No caso do Brasil, o protecionismo a determinados produtos, ou seja, aumento do imposto de importação, tem de ser combinado com os demais países do Mercosul (Argentina, Paraguai e Uruguai) — bloco comercial criado em 1991.
➡️Desde 1994, vigora a chamada Tarifa Externa Comum (TEC), com alíquotas definidas pelos países do Mercosul, que vão de zero a até 20%.
➡️Os produtos com maior valor agregado (tecnologia) costumam ter tarifa mais alta.
➡️Há, ainda, uma lista de exceção à TEC, por meio da qual o governo de cada país pode reduzir ou aumentar o valor do imposto de importação para alguns produtos.
➡️Com isso, a alíquota de importação pode subir a até 35% (limite da OMC), ou ser reduzida a zero, se estiver enquadrada na lista de exceções à TEC.
➡️Considerando essas regras, o IBCI estimou que a alíquota média de importação no Brasil é de 12%, bem superior à dos Estados Unidos (3%).
➡️Dependendo do entendimento do governo brasileiro, em cada momento de sua história, as sobretaxas podem ser aumentadas ou reduzidas, por meio da lista de exceções ou acordos com os países membros do Mercosul.
Oportunidades para o Brasil
No estudo do CDPP, os autores admitem que a chegada de Donald Trump para mais um mandato à frente da Casa Branca aumenta em muito as incertezas sobre os rumos da globalização e do comércio internacional.
"Embora não se possa prever com segurança qual será a reação das principais economias mundiais, há forte risco de reações em cadeia que levem a um aumento generalizado da proteção com impactos disruptivos sobre o comércio internacional", diz o estudo.
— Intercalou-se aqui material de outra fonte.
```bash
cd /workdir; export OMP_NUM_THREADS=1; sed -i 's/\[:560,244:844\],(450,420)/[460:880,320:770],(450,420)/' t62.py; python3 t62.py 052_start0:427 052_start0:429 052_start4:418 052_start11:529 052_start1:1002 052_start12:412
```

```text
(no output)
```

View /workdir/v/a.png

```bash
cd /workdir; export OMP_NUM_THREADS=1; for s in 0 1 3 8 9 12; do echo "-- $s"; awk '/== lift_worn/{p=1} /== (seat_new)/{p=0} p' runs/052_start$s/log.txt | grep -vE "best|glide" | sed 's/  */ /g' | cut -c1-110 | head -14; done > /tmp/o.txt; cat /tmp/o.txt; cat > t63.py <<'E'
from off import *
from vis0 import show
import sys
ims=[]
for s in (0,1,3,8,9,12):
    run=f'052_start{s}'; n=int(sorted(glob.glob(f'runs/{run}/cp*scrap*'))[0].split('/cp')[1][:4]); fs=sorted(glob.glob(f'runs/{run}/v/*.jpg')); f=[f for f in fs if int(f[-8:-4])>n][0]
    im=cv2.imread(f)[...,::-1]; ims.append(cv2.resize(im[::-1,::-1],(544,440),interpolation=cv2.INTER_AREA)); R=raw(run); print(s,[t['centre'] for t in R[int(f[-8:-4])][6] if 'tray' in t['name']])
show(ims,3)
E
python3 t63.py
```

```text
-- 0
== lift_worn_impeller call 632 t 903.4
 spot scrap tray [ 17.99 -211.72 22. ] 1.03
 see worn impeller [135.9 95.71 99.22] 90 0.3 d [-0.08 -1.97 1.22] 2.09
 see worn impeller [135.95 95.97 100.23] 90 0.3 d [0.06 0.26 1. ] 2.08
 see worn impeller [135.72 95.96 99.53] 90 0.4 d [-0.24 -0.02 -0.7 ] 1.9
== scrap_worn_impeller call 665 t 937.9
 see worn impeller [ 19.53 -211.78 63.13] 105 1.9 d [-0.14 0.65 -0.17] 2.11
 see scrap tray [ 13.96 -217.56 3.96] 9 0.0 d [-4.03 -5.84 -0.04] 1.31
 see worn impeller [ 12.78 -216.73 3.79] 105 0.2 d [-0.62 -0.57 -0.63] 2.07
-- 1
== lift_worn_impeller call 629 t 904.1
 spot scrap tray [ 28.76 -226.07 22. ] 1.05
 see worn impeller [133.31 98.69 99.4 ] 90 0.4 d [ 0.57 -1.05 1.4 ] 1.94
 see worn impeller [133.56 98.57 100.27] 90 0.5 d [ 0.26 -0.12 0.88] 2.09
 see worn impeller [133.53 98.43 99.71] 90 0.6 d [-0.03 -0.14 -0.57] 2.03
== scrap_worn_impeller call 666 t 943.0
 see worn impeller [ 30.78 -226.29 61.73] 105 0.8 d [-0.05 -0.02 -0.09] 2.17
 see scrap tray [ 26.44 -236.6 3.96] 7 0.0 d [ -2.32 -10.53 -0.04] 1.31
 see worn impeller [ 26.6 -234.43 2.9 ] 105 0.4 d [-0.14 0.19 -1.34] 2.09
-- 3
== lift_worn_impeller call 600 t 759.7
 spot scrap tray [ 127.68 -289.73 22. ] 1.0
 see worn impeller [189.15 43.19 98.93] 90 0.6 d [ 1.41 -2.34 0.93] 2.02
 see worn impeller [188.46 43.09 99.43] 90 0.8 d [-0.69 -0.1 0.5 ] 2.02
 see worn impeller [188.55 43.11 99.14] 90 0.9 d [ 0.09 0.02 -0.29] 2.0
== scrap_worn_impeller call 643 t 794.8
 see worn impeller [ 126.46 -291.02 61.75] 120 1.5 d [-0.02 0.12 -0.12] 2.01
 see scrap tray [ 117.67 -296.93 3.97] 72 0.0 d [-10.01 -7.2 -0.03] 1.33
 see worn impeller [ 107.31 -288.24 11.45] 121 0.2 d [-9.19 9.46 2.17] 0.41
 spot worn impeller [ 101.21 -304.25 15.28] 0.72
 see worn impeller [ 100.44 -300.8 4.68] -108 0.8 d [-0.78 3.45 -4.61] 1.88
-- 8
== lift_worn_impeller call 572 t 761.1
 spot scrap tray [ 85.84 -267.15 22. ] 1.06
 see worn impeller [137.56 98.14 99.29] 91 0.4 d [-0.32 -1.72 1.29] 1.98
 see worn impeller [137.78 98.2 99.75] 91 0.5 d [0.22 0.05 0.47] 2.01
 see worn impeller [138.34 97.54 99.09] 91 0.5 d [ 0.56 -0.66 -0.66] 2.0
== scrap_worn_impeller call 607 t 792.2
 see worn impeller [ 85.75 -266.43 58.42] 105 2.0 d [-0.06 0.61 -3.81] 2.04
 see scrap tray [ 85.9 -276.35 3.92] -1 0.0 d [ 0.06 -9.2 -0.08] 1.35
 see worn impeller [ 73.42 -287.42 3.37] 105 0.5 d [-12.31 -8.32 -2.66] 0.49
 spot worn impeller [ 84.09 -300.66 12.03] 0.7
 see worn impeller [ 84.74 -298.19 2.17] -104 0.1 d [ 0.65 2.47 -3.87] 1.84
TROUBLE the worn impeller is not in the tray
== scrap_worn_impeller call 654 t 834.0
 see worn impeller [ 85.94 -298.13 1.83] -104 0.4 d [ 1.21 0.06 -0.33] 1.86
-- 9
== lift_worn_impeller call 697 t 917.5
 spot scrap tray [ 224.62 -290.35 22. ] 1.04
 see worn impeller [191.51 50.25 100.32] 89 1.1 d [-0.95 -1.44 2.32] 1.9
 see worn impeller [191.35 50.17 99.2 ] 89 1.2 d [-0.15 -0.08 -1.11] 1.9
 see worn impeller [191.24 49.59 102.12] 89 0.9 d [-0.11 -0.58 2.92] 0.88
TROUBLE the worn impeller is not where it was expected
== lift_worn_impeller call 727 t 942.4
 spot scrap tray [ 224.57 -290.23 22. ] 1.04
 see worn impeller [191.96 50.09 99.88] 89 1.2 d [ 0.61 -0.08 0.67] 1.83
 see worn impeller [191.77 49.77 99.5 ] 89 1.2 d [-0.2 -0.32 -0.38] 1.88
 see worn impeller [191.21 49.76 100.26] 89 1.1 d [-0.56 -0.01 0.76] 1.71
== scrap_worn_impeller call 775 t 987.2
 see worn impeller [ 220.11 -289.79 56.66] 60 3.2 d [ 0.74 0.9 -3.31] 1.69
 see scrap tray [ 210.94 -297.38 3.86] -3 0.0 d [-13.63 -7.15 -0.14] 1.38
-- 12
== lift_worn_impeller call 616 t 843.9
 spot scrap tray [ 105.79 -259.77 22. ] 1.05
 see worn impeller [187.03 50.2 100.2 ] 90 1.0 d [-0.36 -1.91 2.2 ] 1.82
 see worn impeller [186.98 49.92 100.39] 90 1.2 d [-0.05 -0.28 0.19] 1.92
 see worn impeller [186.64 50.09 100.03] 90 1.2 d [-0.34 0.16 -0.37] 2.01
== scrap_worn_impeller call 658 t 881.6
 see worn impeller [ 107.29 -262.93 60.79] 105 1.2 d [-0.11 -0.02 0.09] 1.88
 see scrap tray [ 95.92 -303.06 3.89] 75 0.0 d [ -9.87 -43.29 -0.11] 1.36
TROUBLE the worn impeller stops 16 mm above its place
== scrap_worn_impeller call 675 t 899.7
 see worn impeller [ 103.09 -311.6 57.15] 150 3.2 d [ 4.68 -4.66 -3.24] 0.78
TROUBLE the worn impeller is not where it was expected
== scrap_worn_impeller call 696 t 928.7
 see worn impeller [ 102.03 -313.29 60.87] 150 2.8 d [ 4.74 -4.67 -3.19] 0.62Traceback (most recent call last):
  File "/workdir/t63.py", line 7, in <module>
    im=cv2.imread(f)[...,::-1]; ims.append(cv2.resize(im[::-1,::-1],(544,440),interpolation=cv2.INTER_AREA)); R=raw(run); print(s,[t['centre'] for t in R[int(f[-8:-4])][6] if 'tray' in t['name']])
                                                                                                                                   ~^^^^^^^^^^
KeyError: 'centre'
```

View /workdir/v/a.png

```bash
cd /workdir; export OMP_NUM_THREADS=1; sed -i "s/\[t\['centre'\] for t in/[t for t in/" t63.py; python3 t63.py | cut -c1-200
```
Por outro lado, o documento aponta que também que as mesmas tendências que tornam o cenário global mais propenso ao conflito e à competição estratégica abrem oportunidades para países como o Brasil, dotados de ativos relevantes para as agendas “de futuro”, como segurança alimentar e energética e transição verde, entre outras.
"Fomento ao aumento da produtividade da indústria, apoio aos vetores de descarbonização e digitalização, que podem orientar um novo processo de reindustrialização da economia brasileira, redução dos custos de produção de serviços em que o Brasil é ou pode ser competitivo e aumento do bem-estar social com a redução dos preços ao consumidor, particularmente para os decis mais pobres da população, são alguns dos benefícios esperados de uma abertura comercial no Brasil de hoje", conclui o estudo.
Segundo o documento, porém, o Brasil deve perseverar na redução dos altos custos comerciais enfrentados pelas empresas localizadas no país.
"Embora a energia e a descarbonização possam ser impulsionadores essenciais da realocação das empresas industriais para o Brasil, está claro que os custos comerciais afetam as decisões das empresas. É imperativo, portanto, continuar buscando melhorias no ambiente de negócios e nas variáveis que afetam a produtividade das empresas", conclui.